Comment Period Ends on Proposal to Update the Definition of an Accredited Investor. So Who Said What?

Towards the end of 2019, the Securities and Exchange Commission (SEC) proposed an update to the definition of an accredited investor. The rule change is part of a broader “concept release” that the SEC has issued to review the exempt offering ecosystem and how this can be improved.

When the rule change was revealed, SEC Chairman Jay Clayton had this to say:

“The current test for individual accredited investor status takes a binary approach to who does and does not qualify based only a person’s income or net worth. Modernization of this approach is long overdue. The proposal would add additional means for individuals to qualify to participate in our private capital markets based on established, clear measures of financial sophistication. I also am pleased that the proposal specifically recognizes that certain organizations, such as tribal governments, should not be restricted from participating in our private capital markets.”

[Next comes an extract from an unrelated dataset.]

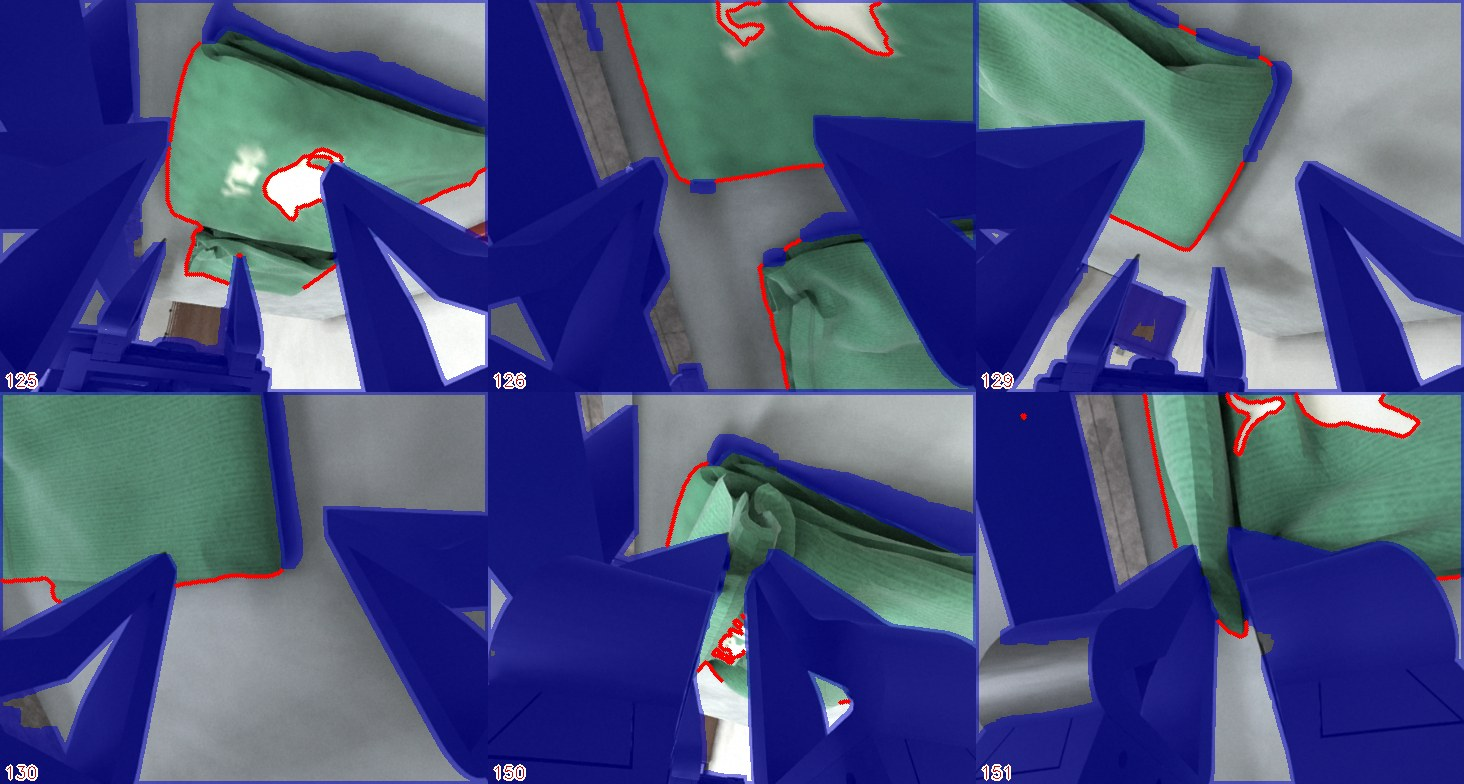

The current definition is purely economic. If your salary is sufficient, $200,000 for an individual, or you have $ 1 million in net worth beyond your primary residence, you qualify as accredited. If you are married, your combined salary must be $300,000. The exact language is available here, if you are interested.

A blunt tool at best, just about everyone understands that the size of a bank account is not the best metric for financial acumen. Having a sophistication qualification for individuals to empower individuals to decide for themselves whether they want to invest in a private offering, simply makes more sense in the opinion of many.

Yes, there are outliers – individuals and organizations that believe there should be a heightened hurdle for investors to participate in private offerings under Reg  D. But many people recognize the weakness of the argument. Any investment entails an element of risk. And younger companies tend to hold a greater degree of risk than established firms. But this is where the risk v. reward paradigm kicks in.

Investors typically are willing to shoulder more risk if the reward may be greater. A better metric would be whether or not an individual completely comprehends the intrinsic risk and the potential to lose money.

Over time, as the cost to go public has steepened dramatically, the most promising firms are seeking to remain private for as long as possible. This means the opportunity to participate in these securities offerings are shuffled off to an exclusive segment of the population – typically wealthy VC firms and individuals.

So a change of the definition is in the offing but the exact language of the final amendment is pending.

Perspectives on the current proposal differ. Some believe “it still remains policy that only rich people are permitted to get rich.”

Others view the proposal as a really big deal.

It all comes down to the final wording.

After the proposed amendment was announced, a comment period was initiated for 60 days. The deadline was Monday, March 16th. While the SEC is known for letting tardy submissions slip through, the bulk of the comments are in. So what is everyone saying?

Below is a selection of the comments from various individuals sharing their perspectives on an update to the accredited investor definition – a change that may have a significant impact on private markets.

NOTICE: Due to the Coronavirus, or COVID-19, Pandemic the Commission will not take final action on an update to the definition of an accredited investor before April 24th in order to allow commenters additional time if needed.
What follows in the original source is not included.